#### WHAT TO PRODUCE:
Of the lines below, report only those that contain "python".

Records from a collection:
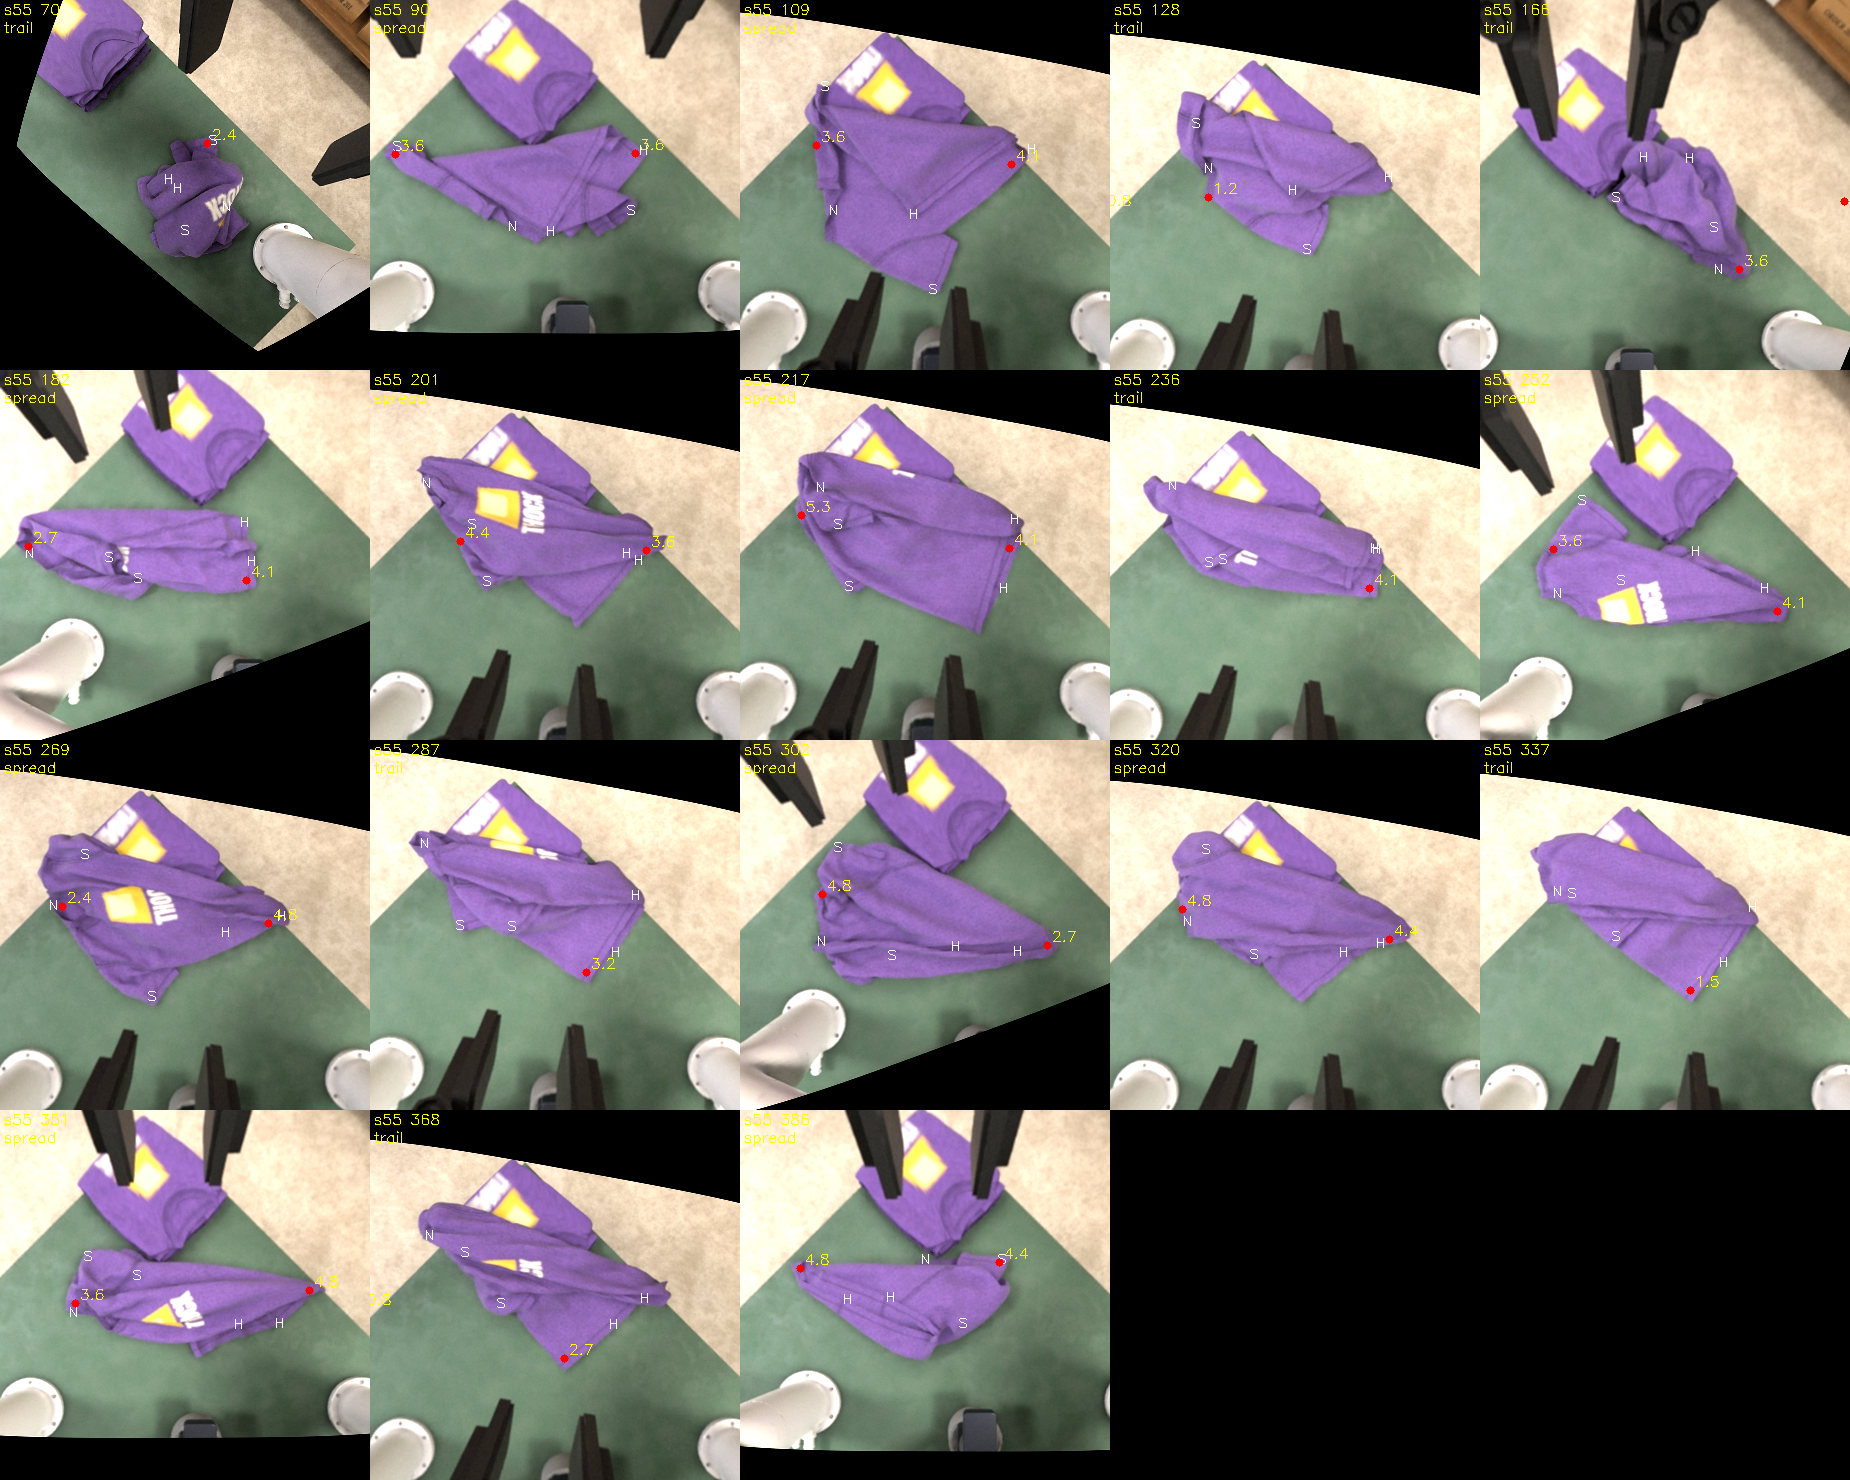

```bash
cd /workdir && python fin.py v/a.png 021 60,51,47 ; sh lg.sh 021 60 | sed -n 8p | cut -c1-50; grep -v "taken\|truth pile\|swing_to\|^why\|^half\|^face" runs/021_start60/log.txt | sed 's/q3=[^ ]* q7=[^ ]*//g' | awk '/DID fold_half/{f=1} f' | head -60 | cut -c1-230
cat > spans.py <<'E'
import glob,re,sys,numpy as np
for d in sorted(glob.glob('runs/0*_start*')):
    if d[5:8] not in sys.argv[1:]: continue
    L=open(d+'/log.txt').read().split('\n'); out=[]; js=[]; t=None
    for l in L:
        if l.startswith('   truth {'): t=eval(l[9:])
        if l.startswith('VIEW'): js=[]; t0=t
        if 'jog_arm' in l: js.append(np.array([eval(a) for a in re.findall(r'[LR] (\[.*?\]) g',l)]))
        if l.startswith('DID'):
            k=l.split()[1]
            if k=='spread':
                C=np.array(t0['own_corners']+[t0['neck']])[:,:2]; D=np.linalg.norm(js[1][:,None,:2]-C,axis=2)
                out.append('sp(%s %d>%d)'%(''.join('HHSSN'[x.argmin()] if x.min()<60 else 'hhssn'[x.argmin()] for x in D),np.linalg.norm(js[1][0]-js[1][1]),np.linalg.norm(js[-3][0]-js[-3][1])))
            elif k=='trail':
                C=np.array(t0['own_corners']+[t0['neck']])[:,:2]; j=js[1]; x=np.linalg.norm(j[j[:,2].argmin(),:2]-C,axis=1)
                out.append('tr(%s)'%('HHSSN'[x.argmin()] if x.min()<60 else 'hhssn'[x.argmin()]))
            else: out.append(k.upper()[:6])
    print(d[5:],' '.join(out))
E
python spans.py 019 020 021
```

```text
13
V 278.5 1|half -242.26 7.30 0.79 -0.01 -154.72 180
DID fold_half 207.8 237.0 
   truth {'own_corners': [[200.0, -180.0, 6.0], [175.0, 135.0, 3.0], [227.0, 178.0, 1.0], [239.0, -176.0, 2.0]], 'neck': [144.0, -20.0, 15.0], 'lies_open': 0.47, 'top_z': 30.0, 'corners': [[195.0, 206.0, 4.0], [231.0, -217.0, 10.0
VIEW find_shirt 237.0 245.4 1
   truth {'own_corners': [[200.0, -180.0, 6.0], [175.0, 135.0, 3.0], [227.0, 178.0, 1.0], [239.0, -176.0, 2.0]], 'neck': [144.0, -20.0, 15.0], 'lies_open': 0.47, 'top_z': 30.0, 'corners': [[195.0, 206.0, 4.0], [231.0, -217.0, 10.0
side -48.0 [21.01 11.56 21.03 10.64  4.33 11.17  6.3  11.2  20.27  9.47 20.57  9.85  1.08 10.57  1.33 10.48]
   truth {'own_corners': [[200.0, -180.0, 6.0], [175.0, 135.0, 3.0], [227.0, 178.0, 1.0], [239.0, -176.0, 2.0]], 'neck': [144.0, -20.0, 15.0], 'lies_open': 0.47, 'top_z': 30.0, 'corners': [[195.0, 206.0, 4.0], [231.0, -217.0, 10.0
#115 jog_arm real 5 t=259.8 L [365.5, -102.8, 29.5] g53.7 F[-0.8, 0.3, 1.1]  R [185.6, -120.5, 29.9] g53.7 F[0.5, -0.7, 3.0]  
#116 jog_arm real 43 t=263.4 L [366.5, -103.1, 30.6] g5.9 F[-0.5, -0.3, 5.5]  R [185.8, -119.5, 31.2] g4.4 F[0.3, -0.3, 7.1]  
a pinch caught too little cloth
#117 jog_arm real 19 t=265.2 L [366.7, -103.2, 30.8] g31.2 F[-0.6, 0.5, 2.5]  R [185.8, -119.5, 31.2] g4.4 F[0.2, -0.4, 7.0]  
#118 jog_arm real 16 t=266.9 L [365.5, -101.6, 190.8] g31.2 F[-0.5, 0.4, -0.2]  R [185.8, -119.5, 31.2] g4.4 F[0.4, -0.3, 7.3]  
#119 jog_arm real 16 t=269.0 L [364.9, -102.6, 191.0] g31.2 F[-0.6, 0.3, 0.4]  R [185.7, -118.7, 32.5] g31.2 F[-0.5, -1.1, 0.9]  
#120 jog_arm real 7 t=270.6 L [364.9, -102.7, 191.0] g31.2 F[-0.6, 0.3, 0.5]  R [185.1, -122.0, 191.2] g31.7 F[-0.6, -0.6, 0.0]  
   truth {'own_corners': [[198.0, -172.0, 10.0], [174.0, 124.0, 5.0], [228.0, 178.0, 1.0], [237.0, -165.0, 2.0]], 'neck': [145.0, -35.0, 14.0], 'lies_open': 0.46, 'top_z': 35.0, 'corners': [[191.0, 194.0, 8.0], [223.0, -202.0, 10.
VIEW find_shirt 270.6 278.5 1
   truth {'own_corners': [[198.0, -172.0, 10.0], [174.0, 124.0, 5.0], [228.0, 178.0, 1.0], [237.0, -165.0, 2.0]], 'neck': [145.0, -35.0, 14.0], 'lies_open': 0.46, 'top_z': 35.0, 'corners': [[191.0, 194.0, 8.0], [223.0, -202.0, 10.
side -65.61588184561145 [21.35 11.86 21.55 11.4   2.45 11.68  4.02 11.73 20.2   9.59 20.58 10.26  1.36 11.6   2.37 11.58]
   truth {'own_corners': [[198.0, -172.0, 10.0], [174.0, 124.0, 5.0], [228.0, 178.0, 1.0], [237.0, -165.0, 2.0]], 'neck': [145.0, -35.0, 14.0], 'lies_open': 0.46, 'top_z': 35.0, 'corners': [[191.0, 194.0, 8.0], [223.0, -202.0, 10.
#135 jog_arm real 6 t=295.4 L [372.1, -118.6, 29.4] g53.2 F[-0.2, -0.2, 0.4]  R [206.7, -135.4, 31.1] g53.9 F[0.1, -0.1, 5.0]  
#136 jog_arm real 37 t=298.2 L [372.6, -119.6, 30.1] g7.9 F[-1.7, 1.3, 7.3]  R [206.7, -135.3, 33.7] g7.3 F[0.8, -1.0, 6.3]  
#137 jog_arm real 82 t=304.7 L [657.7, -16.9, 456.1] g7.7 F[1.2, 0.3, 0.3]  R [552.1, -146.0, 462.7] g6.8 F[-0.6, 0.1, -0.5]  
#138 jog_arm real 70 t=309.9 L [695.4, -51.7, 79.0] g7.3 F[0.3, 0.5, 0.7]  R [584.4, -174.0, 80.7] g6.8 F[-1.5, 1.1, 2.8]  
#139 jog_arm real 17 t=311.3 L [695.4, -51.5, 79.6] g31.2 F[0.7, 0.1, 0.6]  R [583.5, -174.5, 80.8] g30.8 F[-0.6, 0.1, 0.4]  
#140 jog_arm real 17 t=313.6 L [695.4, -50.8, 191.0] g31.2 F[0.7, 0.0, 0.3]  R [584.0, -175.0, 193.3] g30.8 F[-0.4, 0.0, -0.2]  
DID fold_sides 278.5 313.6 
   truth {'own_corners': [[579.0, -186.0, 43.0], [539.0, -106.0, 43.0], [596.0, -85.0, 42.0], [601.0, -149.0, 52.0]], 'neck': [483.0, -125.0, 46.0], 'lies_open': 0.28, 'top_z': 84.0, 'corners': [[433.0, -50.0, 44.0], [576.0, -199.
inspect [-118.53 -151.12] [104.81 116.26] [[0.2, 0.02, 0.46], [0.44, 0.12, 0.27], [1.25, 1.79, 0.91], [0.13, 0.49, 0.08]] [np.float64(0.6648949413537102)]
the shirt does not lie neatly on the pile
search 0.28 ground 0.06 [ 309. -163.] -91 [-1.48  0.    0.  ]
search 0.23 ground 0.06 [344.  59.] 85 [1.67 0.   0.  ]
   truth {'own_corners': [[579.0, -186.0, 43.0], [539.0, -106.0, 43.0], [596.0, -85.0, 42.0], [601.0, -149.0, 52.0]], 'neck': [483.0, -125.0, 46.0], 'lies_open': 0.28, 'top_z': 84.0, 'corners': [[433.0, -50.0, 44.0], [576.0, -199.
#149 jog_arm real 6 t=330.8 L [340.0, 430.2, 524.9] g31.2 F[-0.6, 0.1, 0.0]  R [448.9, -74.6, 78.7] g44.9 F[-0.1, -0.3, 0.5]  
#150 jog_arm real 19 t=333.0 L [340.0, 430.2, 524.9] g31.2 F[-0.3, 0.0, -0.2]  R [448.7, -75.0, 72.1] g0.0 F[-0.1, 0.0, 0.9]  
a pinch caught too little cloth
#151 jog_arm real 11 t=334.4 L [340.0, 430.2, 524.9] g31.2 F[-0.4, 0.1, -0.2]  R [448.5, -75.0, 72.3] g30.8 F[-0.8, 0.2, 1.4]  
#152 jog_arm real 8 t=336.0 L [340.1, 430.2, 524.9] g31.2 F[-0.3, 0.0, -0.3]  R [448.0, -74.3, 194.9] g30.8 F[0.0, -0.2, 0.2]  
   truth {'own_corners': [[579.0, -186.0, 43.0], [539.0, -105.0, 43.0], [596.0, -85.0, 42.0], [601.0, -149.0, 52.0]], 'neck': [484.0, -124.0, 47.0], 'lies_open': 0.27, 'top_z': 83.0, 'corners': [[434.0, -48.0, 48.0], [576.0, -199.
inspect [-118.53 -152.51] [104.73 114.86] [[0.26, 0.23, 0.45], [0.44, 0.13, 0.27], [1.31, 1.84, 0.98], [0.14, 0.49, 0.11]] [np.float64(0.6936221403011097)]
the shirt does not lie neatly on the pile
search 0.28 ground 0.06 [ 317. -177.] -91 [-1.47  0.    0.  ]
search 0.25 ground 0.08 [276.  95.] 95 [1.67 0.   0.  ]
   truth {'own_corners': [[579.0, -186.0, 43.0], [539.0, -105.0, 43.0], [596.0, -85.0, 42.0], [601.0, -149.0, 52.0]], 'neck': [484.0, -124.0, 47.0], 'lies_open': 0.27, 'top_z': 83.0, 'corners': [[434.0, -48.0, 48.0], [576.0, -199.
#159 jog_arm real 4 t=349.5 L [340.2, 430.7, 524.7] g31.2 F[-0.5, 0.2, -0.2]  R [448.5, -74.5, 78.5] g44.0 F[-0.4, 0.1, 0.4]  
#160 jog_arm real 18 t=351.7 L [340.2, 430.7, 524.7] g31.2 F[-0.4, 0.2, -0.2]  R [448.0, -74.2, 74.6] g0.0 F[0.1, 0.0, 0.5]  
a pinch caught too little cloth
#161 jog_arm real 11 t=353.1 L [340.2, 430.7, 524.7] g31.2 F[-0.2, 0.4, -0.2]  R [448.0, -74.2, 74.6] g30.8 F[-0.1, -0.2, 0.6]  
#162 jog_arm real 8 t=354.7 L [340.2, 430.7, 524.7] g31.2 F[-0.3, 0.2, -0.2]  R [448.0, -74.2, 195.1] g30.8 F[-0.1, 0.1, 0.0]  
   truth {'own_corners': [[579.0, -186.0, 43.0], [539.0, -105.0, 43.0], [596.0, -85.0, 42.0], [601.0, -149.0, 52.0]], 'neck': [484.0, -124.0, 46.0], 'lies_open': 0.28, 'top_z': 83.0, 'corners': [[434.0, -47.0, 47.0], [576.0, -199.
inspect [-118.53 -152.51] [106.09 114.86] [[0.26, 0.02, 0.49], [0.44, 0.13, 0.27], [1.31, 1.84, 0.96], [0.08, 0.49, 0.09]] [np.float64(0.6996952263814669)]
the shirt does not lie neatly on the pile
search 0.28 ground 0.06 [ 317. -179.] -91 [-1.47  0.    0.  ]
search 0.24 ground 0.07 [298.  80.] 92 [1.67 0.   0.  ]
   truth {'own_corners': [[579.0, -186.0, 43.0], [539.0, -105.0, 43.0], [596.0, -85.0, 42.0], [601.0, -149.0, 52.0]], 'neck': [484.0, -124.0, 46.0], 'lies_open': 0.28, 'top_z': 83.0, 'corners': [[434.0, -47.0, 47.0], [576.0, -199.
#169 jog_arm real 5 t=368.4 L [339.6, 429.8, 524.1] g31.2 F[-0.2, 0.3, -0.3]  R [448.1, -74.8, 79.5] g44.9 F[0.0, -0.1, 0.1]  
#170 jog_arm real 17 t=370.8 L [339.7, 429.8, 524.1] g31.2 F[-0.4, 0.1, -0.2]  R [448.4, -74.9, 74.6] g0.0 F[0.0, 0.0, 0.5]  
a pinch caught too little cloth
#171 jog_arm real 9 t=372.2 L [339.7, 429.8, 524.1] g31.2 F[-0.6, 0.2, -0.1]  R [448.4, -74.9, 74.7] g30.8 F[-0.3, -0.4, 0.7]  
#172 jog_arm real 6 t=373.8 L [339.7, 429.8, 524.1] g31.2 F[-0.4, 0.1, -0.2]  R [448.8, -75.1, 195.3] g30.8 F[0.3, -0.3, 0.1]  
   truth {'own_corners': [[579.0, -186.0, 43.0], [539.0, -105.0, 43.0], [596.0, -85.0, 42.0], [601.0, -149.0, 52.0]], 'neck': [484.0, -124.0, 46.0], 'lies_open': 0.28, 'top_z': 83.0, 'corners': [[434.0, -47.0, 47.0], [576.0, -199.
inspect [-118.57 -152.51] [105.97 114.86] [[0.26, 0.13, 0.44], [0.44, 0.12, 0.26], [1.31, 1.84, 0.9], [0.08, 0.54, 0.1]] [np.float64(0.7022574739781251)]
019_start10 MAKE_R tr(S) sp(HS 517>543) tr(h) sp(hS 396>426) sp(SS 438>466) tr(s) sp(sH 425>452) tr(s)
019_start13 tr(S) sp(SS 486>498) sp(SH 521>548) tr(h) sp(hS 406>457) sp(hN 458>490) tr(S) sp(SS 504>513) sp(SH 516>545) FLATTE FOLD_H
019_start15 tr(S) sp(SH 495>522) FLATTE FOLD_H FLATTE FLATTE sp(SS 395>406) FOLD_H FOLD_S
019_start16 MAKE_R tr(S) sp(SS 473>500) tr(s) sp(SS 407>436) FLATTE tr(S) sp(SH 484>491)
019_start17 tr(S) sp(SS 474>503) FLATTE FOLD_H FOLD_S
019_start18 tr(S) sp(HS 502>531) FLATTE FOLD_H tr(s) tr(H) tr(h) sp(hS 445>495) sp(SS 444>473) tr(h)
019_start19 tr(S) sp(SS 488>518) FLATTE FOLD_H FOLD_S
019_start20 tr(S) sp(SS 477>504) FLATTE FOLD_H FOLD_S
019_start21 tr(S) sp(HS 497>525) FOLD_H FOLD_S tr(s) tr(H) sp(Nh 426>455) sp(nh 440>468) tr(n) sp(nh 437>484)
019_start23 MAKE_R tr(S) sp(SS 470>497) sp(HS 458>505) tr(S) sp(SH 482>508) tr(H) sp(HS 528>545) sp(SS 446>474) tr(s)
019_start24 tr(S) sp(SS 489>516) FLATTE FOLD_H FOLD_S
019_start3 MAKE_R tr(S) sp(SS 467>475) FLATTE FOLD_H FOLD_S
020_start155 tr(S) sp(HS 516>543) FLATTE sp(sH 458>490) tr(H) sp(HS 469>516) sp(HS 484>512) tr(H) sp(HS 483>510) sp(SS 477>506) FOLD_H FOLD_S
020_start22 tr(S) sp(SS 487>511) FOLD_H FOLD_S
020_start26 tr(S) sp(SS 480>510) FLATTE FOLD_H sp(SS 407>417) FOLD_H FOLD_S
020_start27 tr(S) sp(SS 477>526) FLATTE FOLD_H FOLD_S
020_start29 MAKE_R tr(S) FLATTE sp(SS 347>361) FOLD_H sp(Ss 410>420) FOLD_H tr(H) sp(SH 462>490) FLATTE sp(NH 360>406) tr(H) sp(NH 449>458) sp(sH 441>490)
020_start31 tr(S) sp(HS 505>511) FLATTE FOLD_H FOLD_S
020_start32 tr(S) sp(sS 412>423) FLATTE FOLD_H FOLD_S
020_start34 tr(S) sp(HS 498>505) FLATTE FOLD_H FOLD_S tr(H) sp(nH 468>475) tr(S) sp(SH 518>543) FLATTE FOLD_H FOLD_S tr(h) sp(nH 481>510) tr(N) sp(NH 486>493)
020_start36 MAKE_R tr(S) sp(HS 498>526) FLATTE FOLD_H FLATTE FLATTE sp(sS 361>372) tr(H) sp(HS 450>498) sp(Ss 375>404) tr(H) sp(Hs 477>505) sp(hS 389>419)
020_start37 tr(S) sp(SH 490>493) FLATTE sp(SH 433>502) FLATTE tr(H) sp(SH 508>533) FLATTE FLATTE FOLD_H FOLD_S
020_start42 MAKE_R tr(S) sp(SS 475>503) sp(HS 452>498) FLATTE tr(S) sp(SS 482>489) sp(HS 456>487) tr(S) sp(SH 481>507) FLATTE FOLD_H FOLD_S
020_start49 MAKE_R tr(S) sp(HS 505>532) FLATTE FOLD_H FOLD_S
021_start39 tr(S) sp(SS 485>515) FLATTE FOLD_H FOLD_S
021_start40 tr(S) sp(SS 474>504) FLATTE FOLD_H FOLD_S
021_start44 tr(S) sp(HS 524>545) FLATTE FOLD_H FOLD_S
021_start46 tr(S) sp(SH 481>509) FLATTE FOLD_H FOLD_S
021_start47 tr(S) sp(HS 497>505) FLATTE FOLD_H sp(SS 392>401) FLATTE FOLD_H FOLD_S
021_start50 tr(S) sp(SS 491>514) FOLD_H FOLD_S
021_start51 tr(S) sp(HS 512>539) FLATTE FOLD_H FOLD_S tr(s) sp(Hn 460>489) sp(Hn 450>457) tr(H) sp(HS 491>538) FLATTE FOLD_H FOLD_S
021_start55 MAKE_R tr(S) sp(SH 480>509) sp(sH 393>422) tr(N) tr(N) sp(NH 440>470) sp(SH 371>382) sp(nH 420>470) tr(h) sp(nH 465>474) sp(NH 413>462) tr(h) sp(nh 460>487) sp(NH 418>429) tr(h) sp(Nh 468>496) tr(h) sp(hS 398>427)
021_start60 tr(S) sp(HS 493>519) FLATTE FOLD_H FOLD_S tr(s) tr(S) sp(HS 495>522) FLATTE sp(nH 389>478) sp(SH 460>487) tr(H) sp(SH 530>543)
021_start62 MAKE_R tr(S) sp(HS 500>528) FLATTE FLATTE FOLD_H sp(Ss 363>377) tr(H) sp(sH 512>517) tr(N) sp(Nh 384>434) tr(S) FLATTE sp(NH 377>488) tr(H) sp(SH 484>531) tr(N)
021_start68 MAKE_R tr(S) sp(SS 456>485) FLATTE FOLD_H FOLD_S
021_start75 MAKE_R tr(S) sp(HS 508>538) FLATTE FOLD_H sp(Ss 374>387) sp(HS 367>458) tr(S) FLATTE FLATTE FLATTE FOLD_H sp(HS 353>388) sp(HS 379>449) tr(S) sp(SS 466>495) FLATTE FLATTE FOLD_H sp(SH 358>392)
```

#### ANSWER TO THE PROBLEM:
cd /workdir && python fin.py v/a.png 021 60,51,47 ; sh lg.sh 021 60 | sed -n 8p | cut -c1-50; grep -v "taken\|truth pile\|swing_to\|^why\|^half\|^face" runs/021_start60/log.txt | sed 's/q3=[^ ]* q7=[^ ]*//g' | awk '/DID fold_half/{f=1} f' | head -60 | cut -c1-230
python spans.py 019 020 021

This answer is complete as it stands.